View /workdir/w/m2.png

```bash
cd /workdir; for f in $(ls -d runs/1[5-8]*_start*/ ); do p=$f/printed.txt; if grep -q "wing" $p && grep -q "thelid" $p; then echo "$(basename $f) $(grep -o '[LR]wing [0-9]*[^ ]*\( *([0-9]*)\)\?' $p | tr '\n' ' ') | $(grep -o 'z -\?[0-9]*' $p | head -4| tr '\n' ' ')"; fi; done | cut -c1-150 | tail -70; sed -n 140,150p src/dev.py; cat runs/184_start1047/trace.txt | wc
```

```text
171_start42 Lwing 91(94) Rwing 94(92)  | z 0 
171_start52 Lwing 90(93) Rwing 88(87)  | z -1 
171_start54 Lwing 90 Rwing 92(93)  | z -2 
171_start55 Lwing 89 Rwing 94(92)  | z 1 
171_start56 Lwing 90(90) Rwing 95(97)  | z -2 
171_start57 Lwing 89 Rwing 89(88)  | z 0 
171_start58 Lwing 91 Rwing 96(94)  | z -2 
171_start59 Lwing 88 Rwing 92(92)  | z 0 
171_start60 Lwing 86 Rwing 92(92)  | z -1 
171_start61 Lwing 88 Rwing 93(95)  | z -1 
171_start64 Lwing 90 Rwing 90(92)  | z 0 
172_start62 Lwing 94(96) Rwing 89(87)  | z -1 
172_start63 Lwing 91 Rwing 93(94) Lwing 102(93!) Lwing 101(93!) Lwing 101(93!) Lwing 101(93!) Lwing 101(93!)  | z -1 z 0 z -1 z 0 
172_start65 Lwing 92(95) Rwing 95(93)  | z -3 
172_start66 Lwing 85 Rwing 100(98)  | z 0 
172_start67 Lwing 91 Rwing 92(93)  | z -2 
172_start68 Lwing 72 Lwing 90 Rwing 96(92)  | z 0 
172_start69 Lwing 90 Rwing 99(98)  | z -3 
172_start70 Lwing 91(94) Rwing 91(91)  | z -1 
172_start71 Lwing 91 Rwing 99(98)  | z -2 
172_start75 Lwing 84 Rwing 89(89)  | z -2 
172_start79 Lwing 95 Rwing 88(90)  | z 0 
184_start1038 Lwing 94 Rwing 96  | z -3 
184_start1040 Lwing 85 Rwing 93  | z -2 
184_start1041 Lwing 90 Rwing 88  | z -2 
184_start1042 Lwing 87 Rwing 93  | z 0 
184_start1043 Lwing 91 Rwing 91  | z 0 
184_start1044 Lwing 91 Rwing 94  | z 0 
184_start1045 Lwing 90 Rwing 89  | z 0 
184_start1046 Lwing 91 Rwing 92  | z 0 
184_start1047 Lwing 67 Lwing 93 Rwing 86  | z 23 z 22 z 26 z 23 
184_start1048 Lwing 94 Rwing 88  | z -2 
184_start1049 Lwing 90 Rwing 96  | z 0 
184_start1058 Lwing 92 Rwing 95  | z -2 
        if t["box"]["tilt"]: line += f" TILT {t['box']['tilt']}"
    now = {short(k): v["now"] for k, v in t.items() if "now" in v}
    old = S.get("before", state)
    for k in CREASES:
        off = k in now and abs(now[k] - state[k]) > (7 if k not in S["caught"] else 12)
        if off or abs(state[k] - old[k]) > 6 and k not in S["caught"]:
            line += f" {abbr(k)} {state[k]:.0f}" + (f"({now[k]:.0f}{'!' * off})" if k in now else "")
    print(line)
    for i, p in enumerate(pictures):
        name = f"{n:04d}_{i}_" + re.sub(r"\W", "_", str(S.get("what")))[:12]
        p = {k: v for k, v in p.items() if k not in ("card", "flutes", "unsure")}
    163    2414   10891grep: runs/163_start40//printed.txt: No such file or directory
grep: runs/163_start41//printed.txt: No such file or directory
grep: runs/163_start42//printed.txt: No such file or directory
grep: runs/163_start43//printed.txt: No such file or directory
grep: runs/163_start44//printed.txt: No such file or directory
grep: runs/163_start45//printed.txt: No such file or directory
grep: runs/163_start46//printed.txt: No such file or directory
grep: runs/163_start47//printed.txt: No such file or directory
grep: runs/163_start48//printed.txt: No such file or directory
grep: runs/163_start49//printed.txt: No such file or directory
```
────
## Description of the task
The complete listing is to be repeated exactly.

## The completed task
View /workdir/w/m2.png

```bash
cd /workdir; for f in $(ls -d runs/1[5-8]*_start*/ ); do p=$f/printed.txt; if grep -q "wing" $p && grep -q "thelid" $p; then echo "$(basename $f) $(grep -o '[LR]wing [0-9]*[^ ]*\( *([0-9]*)\)\?' $p | tr '\n' ' ') | $(grep -o 'z -\?[0-9]*' $p | head -4| tr '\n' ' ')"; fi; done | cut -c1-150 | tail -70; sed -n 140,150p src/dev.py; cat runs/184_start1047/trace.txt | wc
```

```text
171_start42 Lwing 91(94) Rwing 94(92)  | z 0 
171_start52 Lwing 90(93) Rwing 88(87)  | z -1 
171_start54 Lwing 90 Rwing 92(93)  | z -2 
171_start55 Lwing 89 Rwing 94(92)  | z 1 
171_start56 Lwing 90(90) Rwing 95(97)  | z -2 
171_start57 Lwing 89 Rwing 89(88)  | z 0 
171_start58 Lwing 91 Rwing 96(94)  | z -2 
171_start59 Lwing 88 Rwing 92(92)  | z 0 
171_start60 Lwing 86 Rwing 92(92)  | z -1 
171_start61 Lwing 88 Rwing 93(95)  | z -1 
171_start64 Lwing 90 Rwing 90(92)  | z 0 
172_start62 Lwing 94(96) Rwing 89(87)  | z -1 
172_start63 Lwing 91 Rwing 93(94) Lwing 102(93!) Lwing 101(93!) Lwing 101(93!) Lwing 101(93!) Lwing 101(93!)  | z -1 z 0 z -1 z 0 
172_start65 Lwing 92(95) Rwing 95(93)  | z -3 
172_start66 Lwing 85 Rwing 100(98)  | z 0 
172_start67 Lwing 91 Rwing 92(93)  | z -2 
172_start68 Lwing 72 Lwing 90 Rwing 96(92)  | z 0 
172_start69 Lwing 90 Rwing 99(98)  | z -3 
172_start70 Lwing 91(94) Rwing 91(91)  | z -1 
172_start71 Lwing 91 Rwing 99(98)  | z -2 
172_start75 Lwing 84 Rwing 89(89)  | z -2 
172_start79 Lwing 95 Rwing 88(90)  | z 0 
184_start1038 Lwing 94 Rwing 96  | z -3 
184_start1040 Lwing 85 Rwing 93  | z -2 
184_start1041 Lwing 90 Rwing 88  | z -2 
184_start1042 Lwing 87 Rwing 93  | z 0 
184_start1043 Lwing 91 Rwing 91  | z 0 
184_start1044 Lwing 91 Rwing 94  | z 0 
184_start1045 Lwing 90 Rwing 89  | z 0 
184_start1046 Lwing 91 Rwing 92  | z 0 
184_start1047 Lwing 67 Lwing 93 Rwing 86  | z 23 z 22 z 26 z 23 
184_start1048 Lwing 94 Rwing 88  | z -2 
184_start1049 Lwing 90 Rwing 96  | z 0 
184_start1058 Lwing 92 Rwing 95  | z -2 
        if t["box"]["tilt"]: line += f" TILT {t['box']['tilt']}"
    now = {short(k): v["now"] for k, v in t.items() if "now" in v}
    old = S.get("before", state)
    for k in CREASES:
        off = k in now and abs(now[k] - state[k]) > (7 if k not in S["caught"] else 12)
        if off or abs(state[k] - old[k]) > 6 and k not in S["caught"]:
            line += f" {abbr(k)} {state[k]:.0f}" + (f"({now[k]:.0f}{'!' * off})" if k in now else "")
    print(line)
    for i, p in enumerate(pictures):
        name = f"{n:04d}_{i}_" + re.sub(r"\W", "_", str(S.get("what")))[:12]
        p = {k: v for k, v in p.items() if k not in ("card", "flutes", "unsure")}
    163    2414   10891grep: runs/163_start40//printed.txt: No such file or directory
grep: runs/163_start41//printed.txt: No such file or directory
grep: runs/163_start42//printed.txt: No such file or directory
grep: runs/163_start43//printed.txt: No such file or directory
grep: runs/163_start44//printed.txt: No such file or directory
grep: runs/163_start45//printed.txt: No such file or directory
grep: runs/163_start46//printed.txt: No such file or directory
grep: runs/163_start47//printed.txt: No such file or directory
grep: runs/163_start48//printed.txt: No such file or directory
grep: runs/163_start49//printed.txt: No such file or directory
```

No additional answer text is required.